British and Irish Literature Mary Shelley's Frankenstein
Miranda Butler
  • LAST REVIEWED: 22 September 2021
  • LAST MODIFIED: 22 September 2021
  • DOI: 10.1093/obo/9780199846719-0175


Mary Wollstonecraft Shelley conceived of the central idea for Frankenstein; or, the Modern Prometheus—most often referred to simply as Frankenstein—during the summer of 1816 while vacationing on Lake Geneva in Switzerland. It is her first and most famous novel. Although the assertion is debatable, some scholars have argued that Frankenstein is the first work of modern science fiction. Shelley was inspired to write Frankenstein in response to a “ghost story” writing contest between herself, Percy Shelley, Percy Shelley’s physician and friend John Polidori, and Lord Byron, who were trapped indoors reading German ghost stories as the result of inclement weather. Polidori’s contribution to this contest, “The Vampyre: A Tale” (1819), influenced the development of Gothic literature. According to Shelley, she drew inspiration from a nightmare she had, which she attributed to discussions she overheard between Percy and Byron regarding experiments with electricity and animation. Shelley began working on the novel when she returned home to England in September, and the book’s first edition was published anonymously in 1818. Shelley’s father William Godwin made minor revisions for a second edition in 1821; and Shelley herself made more substantial changes for the third edition in 1831. The story is told through an epistolary frame, and follows Victor Frankenstein, a university student of the “unhallowed arts” who assembles, animates, and abandons an unnamed human-like creature. The creature goes on to haunt his creator both literally and metaphorically. Over the past two hundred years, the story has been widely influential, and re-interpreted in various forms of culture and media. In literary studies, scholars have discussed which edition of the text is the “truest” to Mary Shelley’s intended vision. The novel has been analyzed for its messages about human pride and hubris, the pursuit of knowledge, the nature/nurture question, as put forth by Rousseau, ethical questions in medicine and science, and family, gender, and reproduction, among other topics.

General Overviews

Morton 2002 offers a thorough yet accessible overview of Frankenstein. To examine Frankenstein in the broader context of Mary Shelley’s life, Garrett 2002 provides a chronology, and Schor 2003 provides select critical perspectives. Smith 2016 also offers an inclusive collection of new essays by influential scholars of Shelley, reflecting on current directions in Frankenstein scholarship.
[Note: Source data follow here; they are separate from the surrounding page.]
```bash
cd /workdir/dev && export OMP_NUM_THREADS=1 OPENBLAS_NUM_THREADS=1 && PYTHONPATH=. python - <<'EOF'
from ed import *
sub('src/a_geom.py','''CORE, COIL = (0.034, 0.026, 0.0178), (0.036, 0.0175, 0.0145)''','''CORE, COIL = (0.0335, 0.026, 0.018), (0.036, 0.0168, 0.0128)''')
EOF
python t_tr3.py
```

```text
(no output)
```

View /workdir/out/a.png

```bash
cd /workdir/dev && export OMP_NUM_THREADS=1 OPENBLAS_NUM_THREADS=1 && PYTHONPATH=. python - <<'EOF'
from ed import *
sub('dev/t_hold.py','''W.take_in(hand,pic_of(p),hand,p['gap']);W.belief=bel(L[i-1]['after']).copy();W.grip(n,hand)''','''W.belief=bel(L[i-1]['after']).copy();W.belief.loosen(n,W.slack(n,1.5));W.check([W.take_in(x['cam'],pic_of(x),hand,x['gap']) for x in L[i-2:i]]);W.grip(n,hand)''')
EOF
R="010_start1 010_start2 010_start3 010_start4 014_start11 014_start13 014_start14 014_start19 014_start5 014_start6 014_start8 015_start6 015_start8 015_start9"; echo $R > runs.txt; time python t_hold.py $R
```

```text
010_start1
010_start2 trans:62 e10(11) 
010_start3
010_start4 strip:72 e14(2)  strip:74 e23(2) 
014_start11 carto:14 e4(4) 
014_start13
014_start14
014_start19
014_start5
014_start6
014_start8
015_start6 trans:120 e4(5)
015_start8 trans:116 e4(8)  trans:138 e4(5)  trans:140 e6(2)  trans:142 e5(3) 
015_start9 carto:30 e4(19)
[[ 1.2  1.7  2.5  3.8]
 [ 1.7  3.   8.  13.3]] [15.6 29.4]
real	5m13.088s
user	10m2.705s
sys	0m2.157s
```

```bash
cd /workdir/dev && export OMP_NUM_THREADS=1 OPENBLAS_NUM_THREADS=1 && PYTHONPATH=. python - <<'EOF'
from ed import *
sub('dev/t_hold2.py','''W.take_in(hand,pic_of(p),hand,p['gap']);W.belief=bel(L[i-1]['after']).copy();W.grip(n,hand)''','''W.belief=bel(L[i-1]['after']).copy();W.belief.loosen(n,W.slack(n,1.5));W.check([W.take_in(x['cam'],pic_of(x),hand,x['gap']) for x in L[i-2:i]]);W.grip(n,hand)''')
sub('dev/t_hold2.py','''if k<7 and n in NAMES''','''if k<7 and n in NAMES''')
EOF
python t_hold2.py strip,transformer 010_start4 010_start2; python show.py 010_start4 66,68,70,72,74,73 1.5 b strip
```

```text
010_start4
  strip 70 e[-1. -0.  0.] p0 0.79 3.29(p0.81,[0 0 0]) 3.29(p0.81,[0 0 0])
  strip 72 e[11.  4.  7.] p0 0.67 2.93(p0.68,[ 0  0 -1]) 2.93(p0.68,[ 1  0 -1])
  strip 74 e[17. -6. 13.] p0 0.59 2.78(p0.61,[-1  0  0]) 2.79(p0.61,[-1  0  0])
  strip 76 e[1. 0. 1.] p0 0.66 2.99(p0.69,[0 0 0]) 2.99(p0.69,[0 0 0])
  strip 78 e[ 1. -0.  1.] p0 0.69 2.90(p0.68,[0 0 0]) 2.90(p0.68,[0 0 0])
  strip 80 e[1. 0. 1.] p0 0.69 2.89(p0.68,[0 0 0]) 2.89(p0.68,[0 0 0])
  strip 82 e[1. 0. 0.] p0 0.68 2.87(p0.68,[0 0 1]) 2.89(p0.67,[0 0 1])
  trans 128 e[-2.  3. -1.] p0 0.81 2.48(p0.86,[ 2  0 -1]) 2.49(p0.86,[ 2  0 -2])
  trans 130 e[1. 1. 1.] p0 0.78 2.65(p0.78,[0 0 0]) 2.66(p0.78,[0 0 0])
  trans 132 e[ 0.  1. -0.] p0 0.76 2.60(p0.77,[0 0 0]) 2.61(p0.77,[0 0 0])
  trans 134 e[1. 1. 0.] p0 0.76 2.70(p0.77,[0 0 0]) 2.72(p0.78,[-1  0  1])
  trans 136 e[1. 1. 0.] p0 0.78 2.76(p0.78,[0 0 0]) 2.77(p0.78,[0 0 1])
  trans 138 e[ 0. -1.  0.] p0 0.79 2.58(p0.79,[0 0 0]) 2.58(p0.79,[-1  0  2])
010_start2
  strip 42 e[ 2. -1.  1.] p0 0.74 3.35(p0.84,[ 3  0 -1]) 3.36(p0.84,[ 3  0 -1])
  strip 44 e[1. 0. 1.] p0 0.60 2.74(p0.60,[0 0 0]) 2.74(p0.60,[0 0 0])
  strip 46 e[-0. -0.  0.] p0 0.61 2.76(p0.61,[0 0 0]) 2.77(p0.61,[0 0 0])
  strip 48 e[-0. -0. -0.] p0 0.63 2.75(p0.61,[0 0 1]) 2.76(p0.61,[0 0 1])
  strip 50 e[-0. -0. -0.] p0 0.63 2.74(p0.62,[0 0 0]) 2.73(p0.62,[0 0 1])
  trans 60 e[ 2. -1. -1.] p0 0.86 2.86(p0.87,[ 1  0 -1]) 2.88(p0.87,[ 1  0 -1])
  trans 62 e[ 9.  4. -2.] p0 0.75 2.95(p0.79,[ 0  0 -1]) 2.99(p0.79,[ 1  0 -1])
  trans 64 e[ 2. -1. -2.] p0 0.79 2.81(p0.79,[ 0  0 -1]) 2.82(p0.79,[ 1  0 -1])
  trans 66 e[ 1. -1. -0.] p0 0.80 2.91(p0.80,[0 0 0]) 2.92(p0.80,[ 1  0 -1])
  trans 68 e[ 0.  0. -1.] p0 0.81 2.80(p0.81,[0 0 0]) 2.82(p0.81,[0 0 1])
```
  • Garrett, Martin. A Mary Shelley Chronology. Basingstoke, UK: Palgrave, 2002.

    DOI: 10.1057/9781403913623

    This chronology of Mary Shelley’s life presents the poet’s experiences in three stages: her childhood, her romance and travels with Percy Shelley—which led her to write and publish Frankenstein—and her long widowhood.

  • Morton, Timothy. Mary Shelley’s Frankenstein: A Sourcebook. London: Routledge, 2002.

    An overview of Frankenstein and its contexts, including excerpts by scientists John Abernethy and William Lawrence, who represent the two sides of the “vitalist” versus “materialist” debate in 19th-century science; contemporary reviews of the novel; a variety of criticism; and key passages.

  • Schor, Esther, ed. The Cambridge Companion to Mary Shelley. Cambridge Companions to Literature. Cambridge, UK: Cambridge University Press, 2003.

    Part 1, “The Author of Frankenstein,” provides five essays examining Shelley’s relation to her most famous work.

  • Smith, Andrew, ed. The Cambridge Companion to Frankenstein. Cambridge, UK: Cambridge University Press, 2016.

    Sixteen essays by leading 19th-century scholars take a variety of theoretical and disciplinary approaches to Frankenstein. Topics range from publication history to ecocriticism, posthumanism, and queer theory.